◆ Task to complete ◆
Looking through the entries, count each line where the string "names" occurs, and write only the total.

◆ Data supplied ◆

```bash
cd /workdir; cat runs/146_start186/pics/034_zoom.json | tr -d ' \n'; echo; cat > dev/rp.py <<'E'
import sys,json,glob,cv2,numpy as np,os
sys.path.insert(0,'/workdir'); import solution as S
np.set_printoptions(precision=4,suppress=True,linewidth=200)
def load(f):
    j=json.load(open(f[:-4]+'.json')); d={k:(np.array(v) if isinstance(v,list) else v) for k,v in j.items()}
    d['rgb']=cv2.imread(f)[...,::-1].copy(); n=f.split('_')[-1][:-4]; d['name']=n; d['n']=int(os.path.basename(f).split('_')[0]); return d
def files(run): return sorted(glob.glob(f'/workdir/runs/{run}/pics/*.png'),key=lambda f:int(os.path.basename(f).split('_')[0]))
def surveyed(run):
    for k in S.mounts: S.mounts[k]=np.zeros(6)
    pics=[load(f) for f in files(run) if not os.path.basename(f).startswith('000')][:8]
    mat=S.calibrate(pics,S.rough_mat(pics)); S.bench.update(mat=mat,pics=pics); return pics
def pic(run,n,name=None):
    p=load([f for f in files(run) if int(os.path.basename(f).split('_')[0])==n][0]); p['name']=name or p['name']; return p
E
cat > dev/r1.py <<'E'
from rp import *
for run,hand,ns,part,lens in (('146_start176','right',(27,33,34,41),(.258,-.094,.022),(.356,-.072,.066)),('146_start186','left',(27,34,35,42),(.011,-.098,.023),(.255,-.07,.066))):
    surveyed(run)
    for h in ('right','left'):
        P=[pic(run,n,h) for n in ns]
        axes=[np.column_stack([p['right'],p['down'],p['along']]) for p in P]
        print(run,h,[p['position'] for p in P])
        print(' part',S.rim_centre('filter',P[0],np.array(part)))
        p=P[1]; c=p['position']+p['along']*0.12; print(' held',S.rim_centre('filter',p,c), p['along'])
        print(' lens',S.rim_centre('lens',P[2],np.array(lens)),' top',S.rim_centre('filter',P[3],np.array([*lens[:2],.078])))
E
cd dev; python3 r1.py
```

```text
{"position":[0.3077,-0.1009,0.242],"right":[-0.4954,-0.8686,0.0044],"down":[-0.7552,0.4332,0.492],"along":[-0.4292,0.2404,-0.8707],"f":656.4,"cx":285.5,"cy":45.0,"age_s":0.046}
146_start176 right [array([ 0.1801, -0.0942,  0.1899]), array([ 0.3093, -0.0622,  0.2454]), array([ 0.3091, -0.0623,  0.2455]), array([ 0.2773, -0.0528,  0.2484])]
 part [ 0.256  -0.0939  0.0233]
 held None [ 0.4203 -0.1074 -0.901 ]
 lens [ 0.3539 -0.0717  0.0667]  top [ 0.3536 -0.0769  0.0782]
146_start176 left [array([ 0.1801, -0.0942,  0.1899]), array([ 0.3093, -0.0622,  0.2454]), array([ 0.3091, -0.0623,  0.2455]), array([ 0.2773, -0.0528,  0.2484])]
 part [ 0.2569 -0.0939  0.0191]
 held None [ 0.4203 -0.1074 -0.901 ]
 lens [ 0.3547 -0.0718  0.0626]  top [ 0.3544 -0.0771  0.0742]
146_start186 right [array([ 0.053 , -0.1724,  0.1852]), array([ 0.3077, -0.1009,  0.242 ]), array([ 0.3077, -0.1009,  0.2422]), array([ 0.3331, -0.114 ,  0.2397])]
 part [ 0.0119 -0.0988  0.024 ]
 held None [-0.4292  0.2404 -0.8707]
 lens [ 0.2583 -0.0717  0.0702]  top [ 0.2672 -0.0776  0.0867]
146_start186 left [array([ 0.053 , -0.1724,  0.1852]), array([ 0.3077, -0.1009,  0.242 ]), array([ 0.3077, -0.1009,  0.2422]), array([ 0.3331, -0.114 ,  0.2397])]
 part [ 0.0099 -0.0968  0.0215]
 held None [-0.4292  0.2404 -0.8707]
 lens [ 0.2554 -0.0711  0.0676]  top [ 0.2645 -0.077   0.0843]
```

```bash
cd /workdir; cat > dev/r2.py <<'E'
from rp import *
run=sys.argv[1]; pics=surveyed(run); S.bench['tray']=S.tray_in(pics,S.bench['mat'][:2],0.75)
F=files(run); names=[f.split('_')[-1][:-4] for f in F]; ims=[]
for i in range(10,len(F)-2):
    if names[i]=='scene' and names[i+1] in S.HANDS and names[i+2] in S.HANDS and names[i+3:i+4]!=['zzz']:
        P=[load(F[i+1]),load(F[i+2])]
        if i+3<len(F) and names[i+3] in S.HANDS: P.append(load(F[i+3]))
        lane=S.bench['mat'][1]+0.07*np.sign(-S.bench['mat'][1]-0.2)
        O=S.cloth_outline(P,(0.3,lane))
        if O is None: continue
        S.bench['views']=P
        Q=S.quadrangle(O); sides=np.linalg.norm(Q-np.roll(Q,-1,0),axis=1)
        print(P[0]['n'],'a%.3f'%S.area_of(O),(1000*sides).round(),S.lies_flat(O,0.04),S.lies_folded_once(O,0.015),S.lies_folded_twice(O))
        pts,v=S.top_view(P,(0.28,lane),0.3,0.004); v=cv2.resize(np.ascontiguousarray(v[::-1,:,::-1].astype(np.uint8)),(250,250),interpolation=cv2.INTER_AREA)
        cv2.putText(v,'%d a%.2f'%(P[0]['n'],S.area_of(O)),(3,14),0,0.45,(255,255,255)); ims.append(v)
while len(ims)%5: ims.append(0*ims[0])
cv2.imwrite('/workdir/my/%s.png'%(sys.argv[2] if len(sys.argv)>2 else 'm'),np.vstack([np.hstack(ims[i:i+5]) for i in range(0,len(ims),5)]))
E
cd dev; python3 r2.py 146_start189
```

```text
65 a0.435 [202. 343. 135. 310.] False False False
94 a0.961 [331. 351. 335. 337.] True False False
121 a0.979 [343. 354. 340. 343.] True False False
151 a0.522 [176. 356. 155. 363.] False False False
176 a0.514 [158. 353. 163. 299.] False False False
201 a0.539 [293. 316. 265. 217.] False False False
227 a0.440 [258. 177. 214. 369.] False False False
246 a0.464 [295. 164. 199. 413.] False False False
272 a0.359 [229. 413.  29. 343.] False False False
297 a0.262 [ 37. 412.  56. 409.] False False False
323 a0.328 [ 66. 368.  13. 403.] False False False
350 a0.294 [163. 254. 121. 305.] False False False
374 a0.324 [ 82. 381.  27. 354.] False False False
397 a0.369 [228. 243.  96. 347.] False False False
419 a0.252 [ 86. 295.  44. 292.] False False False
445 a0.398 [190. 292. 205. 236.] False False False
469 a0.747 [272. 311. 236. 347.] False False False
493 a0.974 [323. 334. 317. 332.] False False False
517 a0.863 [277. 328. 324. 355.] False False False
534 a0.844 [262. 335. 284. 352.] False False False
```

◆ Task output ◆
3